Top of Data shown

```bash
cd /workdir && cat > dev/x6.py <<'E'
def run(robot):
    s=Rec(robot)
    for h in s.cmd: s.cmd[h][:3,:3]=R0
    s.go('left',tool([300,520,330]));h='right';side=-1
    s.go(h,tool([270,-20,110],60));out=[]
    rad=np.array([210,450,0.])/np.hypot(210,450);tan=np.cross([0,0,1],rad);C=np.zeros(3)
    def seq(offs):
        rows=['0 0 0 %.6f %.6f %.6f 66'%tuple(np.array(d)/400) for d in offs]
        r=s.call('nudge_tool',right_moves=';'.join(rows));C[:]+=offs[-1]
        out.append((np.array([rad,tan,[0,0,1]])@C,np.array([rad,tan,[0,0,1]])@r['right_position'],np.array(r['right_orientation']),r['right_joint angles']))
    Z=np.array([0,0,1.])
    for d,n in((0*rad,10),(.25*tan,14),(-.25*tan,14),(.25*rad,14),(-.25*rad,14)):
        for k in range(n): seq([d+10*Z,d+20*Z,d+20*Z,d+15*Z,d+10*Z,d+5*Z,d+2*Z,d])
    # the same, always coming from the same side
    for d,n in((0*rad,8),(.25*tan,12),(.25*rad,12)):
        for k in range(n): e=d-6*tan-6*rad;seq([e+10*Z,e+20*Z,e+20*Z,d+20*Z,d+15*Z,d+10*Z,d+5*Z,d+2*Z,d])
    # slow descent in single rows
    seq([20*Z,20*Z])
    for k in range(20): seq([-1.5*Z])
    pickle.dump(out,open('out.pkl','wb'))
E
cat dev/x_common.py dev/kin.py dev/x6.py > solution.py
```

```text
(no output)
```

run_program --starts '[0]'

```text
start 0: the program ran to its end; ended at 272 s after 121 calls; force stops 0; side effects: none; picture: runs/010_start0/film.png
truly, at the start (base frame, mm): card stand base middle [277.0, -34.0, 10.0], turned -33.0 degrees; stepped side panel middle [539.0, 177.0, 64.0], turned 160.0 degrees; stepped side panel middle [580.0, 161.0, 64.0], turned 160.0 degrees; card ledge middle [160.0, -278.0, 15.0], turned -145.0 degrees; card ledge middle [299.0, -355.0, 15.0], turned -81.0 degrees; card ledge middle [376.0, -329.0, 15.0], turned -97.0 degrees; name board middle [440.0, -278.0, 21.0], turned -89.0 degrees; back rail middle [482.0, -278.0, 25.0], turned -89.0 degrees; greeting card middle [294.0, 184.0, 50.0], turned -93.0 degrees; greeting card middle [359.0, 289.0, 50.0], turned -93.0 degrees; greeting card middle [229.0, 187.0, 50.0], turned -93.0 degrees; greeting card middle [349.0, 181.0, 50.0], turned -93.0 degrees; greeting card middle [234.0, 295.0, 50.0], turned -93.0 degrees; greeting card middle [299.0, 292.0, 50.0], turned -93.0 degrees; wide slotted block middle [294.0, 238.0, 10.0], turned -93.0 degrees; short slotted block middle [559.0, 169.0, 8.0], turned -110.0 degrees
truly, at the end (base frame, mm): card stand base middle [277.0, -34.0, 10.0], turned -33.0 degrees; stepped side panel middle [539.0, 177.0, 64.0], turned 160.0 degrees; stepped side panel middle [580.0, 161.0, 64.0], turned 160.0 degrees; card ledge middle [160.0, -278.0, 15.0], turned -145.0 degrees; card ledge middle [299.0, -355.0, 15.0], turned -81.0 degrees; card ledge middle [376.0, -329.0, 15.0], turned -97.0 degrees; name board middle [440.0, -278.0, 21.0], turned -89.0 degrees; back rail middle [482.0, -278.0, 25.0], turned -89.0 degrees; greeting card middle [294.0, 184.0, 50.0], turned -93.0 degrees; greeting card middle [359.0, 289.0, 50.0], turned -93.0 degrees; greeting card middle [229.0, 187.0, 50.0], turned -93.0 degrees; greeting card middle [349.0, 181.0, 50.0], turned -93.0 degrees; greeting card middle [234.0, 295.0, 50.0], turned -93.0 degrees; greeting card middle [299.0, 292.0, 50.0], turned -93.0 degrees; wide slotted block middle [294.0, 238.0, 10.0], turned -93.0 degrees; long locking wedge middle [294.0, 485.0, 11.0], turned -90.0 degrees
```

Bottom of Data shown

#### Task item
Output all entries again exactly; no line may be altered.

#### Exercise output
```bash
cd /workdir && cat > dev/x6.py <<'E'
def run(robot):
    s=Rec(robot)
    for h in s.cmd: s.cmd[h][:3,:3]=R0
    s.go('left',tool([300,520,330]));h='right';side=-1
    s.go(h,tool([270,-20,110],60));out=[]
    rad=np.array([210,450,0.])/np.hypot(210,450);tan=np.cross([0,0,1],rad);C=np.zeros(3)
    def seq(offs):
        rows=['0 0 0 %.6f %.6f %.6f 66'%tuple(np.array(d)/400) for d in offs]
        r=s.call('nudge_tool',right_moves=';'.join(rows));C[:]+=offs[-1]
        out.append((np.array([rad,tan,[0,0,1]])@C,np.array([rad,tan,[0,0,1]])@r['right_position'],np.array(r['right_orientation']),r['right_joint angles']))
    Z=np.array([0,0,1.])
    for d,n in((0*rad,10),(.25*tan,14),(-.25*tan,14),(.25*rad,14),(-.25*rad,14)):
        for k in range(n): seq([d+10*Z,d+20*Z,d+20*Z,d+15*Z,d+10*Z,d+5*Z,d+2*Z,d])
    # the same, always coming from the same side
    for d,n in((0*rad,8),(.25*tan,12),(.25*rad,12)):
        for k in range(n): e=d-6*tan-6*rad;seq([e+10*Z,e+20*Z,e+20*Z,d+20*Z,d+15*Z,d+10*Z,d+5*Z,d+2*Z,d])
    # slow descent in single rows
    seq([20*Z,20*Z])
    for k in range(20): seq([-1.5*Z])
    pickle.dump(out,open('out.pkl','wb'))
E
cat dev/x_common.py dev/kin.py dev/x6.py > solution.py
```

```text
(no output)
```

run_program --starts '[0]'

```text
start 0: the program ran to its end; ended at 272 s after 121 calls; force stops 0; side effects: none; picture: runs/010_start0/film.png
truly, at the start (base frame, mm): card stand base middle [277.0, -34.0, 10.0], turned -33.0 degrees; stepped side panel middle [539.0, 177.0, 64.0], turned 160.0 degrees; stepped side panel middle [580.0, 161.0, 64.0], turned 160.0 degrees; card ledge middle [160.0, -278.0, 15.0], turned -145.0 degrees; card ledge middle [299.0, -355.0, 15.0], turned -81.0 degrees; card ledge middle [376.0, -329.0, 15.0], turned -97.0 degrees; name board middle [440.0, -278.0, 21.0], turned -89.0 degrees; back rail middle [482.0, -278.0, 25.0], turned -89.0 degrees; greeting card middle [294.0, 184.0, 50.0], turned -93.0 degrees; greeting card middle [359.0, 289.0, 50.0], turned -93.0 degrees; greeting card middle [229.0, 187.0, 50.0], turned -93.0 degrees; greeting card middle [349.0, 181.0, 50.0], turned -93.0 degrees; greeting card middle [234.0, 295.0, 50.0], turned -93.0 degrees; greeting card middle [299.0, 292.0, 50.0], turned -93.0 degrees; wide slotted block middle [294.0, 238.0, 10.0], turned -93.0 degrees; short slotted block middle [559.0, 169.0, 8.0], turned -110.0 degrees
truly, at the end (base frame, mm): card stand base middle [277.0, -34.0, 10.0], turned -33.0 degrees; stepped side panel middle [539.0, 177.0, 64.0], turned 160.0 degrees; stepped side panel middle [580.0, 161.0, 64.0], turned 160.0 degrees; card ledge middle [160.0, -278.0, 15.0], turned -145.0 degrees; card ledge middle [299.0, -355.0, 15.0], turned -81.0 degrees; card ledge middle [376.0, -329.0, 15.0], turned -97.0 degrees; name board middle [440.0, -278.0, 21.0], turned -89.0 degrees; back rail middle [482.0, -278.0, 25.0], turned -89.0 degrees; greeting card middle [294.0, 184.0, 50.0], turned -93.0 degrees; greeting card middle [359.0, 289.0, 50.0], turned -93.0 degrees; greeting card middle [229.0, 187.0, 50.0], turned -93.0 degrees; greeting card middle [349.0, 181.0, 50.0], turned -93.0 degrees; greeting card middle [234.0, 295.0, 50.0], turned -93.0 degrees; greeting card middle [299.0, 292.0, 50.0], turned -93.0 degrees; wide slotted block middle [294.0, 238.0, 10.0], turned -93.0 degrees; long locking wedge middle [294.0, 485.0, 11.0], turned -90.0 degrees
```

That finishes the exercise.